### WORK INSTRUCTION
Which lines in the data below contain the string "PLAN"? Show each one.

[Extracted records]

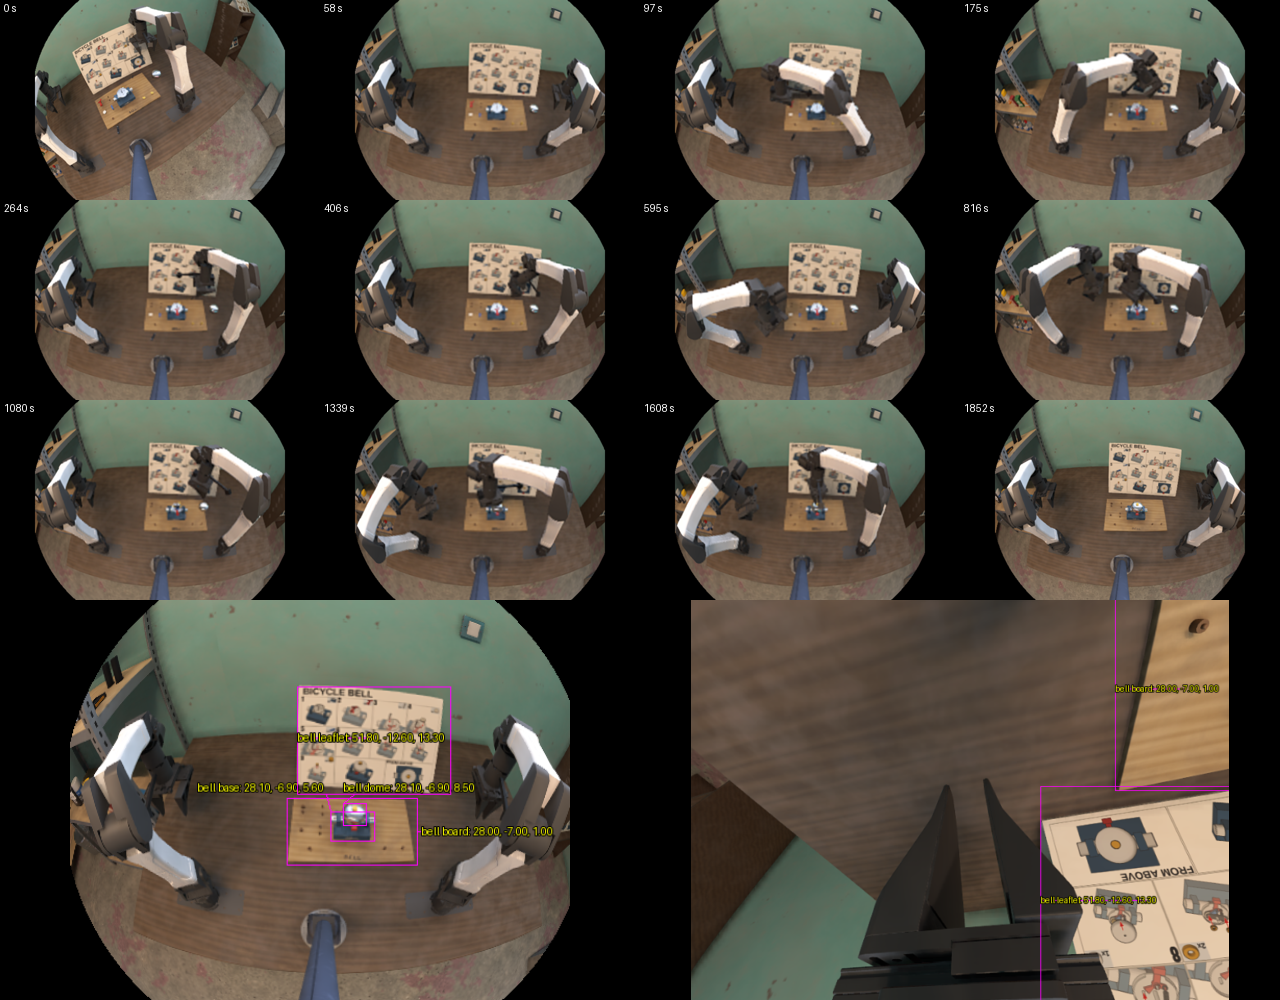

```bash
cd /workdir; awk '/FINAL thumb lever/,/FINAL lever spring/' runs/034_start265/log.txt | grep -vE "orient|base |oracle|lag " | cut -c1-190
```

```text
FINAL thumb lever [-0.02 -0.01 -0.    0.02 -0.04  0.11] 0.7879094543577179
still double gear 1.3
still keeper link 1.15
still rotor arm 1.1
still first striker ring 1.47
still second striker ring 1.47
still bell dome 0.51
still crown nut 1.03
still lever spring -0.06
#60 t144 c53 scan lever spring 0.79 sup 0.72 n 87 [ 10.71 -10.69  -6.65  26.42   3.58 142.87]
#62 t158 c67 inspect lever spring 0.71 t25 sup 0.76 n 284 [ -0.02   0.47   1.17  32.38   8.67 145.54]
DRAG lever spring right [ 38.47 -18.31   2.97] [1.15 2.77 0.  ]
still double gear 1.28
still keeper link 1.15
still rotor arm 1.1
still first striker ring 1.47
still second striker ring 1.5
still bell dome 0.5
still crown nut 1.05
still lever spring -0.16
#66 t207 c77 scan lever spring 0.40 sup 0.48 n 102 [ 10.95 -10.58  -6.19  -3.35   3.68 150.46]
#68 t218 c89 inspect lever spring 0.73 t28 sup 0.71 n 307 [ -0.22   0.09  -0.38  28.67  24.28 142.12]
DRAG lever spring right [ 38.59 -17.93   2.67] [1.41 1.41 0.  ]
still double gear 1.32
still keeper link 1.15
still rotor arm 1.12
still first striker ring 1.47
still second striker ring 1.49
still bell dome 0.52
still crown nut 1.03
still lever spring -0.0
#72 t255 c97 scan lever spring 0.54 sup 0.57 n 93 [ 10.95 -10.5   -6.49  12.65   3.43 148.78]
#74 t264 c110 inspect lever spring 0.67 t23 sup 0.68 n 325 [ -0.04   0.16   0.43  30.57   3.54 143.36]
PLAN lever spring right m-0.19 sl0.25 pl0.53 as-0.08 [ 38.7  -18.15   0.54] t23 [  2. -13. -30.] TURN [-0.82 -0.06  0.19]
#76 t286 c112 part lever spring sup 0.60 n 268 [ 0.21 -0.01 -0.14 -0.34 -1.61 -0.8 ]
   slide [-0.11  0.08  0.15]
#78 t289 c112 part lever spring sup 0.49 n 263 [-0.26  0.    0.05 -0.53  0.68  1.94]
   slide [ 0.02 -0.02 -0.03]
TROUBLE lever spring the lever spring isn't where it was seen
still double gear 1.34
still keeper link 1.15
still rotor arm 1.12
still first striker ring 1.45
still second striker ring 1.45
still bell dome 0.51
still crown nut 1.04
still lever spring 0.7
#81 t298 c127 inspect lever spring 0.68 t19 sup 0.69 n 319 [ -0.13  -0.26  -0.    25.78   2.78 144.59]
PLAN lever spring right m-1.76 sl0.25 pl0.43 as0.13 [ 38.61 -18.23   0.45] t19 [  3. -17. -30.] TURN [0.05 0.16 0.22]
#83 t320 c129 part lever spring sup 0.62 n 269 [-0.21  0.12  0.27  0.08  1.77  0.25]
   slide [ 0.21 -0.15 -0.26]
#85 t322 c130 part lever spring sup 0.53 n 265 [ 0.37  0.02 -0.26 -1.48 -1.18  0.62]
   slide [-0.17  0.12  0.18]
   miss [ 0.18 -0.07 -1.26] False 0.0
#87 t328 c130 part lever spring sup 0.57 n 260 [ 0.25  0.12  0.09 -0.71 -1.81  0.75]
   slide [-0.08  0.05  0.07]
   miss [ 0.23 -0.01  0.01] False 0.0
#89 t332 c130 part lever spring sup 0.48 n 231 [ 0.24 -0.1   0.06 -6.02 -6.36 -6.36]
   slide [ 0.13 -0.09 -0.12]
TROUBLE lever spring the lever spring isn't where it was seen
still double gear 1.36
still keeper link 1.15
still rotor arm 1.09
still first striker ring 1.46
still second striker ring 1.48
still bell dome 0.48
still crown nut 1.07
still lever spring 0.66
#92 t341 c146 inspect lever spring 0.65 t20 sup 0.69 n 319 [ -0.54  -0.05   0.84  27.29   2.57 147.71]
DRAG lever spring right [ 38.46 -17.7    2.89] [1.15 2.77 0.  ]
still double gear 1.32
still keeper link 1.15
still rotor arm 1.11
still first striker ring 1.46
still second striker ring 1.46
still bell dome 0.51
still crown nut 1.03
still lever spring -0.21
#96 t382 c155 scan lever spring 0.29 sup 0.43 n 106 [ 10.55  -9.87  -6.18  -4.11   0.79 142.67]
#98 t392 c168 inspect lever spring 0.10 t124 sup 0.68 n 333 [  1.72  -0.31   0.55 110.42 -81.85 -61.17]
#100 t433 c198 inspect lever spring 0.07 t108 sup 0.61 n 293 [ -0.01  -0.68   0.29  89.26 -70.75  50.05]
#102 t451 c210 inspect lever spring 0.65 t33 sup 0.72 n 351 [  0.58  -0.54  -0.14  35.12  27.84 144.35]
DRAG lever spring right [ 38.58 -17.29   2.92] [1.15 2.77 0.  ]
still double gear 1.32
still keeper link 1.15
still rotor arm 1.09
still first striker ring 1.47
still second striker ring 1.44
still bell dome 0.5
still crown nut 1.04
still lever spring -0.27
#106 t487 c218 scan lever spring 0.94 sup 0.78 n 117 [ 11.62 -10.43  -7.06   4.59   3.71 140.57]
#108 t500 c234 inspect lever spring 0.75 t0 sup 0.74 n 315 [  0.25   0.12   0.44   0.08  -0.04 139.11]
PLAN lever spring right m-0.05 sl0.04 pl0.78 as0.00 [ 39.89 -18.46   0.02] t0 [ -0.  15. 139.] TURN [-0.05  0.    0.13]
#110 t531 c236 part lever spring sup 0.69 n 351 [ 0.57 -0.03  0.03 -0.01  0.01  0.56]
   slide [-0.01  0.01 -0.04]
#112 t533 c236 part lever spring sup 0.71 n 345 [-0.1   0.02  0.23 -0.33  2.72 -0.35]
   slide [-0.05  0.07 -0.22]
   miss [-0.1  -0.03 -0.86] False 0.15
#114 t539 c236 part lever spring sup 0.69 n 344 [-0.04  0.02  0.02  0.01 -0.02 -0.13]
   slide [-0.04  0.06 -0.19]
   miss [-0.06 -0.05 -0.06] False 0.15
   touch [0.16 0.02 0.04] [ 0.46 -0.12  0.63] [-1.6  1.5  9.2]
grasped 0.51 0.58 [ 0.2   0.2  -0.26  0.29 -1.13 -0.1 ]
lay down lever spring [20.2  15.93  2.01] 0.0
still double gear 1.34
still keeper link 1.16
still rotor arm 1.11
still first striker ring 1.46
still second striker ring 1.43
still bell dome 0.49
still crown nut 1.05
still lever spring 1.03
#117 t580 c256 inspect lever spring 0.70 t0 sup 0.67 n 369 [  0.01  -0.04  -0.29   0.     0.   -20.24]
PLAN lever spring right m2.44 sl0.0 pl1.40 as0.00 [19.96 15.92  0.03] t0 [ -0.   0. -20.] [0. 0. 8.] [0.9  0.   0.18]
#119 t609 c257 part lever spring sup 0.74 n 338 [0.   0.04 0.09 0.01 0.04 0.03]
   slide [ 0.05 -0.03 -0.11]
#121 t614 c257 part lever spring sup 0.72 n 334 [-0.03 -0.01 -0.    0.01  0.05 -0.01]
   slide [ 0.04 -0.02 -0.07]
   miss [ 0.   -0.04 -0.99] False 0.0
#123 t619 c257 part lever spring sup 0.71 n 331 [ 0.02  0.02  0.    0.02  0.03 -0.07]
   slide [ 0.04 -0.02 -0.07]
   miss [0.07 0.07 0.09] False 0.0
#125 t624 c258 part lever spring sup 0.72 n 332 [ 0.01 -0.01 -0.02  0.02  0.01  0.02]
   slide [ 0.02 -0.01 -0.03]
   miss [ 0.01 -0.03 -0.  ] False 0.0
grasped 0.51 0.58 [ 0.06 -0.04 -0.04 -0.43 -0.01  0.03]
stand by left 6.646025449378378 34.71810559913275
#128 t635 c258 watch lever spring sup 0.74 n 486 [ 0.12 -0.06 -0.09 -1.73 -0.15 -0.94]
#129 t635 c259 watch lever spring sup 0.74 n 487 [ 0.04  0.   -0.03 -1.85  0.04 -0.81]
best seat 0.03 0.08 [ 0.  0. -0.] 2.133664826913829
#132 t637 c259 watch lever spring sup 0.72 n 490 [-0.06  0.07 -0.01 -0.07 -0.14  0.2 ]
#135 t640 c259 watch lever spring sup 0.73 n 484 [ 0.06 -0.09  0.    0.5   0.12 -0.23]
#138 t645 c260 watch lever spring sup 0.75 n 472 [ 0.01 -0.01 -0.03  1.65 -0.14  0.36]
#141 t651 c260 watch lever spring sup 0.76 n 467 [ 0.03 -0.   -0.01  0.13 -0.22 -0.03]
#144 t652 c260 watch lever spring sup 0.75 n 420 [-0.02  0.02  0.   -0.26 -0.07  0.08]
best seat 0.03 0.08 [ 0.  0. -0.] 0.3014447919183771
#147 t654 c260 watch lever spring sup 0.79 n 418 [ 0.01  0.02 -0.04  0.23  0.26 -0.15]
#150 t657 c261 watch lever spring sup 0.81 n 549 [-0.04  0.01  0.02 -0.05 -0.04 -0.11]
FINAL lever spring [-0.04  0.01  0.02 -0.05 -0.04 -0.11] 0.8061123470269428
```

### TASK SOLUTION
PLAN lever spring right m-0.19 sl0.25 pl0.53 as-0.08 [ 38.7  -18.15   0.54] t23 [  2. -13. -30.] TURN [-0.82 -0.06  0.19]
PLAN lever spring right m-1.76 sl0.25 pl0.43 as0.13 [ 38.61 -18.23   0.45] t19 [  3. -17. -30.] TURN [0.05 0.16 0.22]
PLAN lever spring right m-0.05 sl0.04 pl0.78 as0.00 [ 39.89 -18.46   0.02] t0 [ -0.  15. 139.] TURN [-0.05  0.    0.13]
PLAN lever spring right m2.44 sl0.0 pl1.40 as0.00 [19.96 15.92  0.03] t0 [ -0.   0. -20.] [0. 0. 8.] [0.9  0.   0.18]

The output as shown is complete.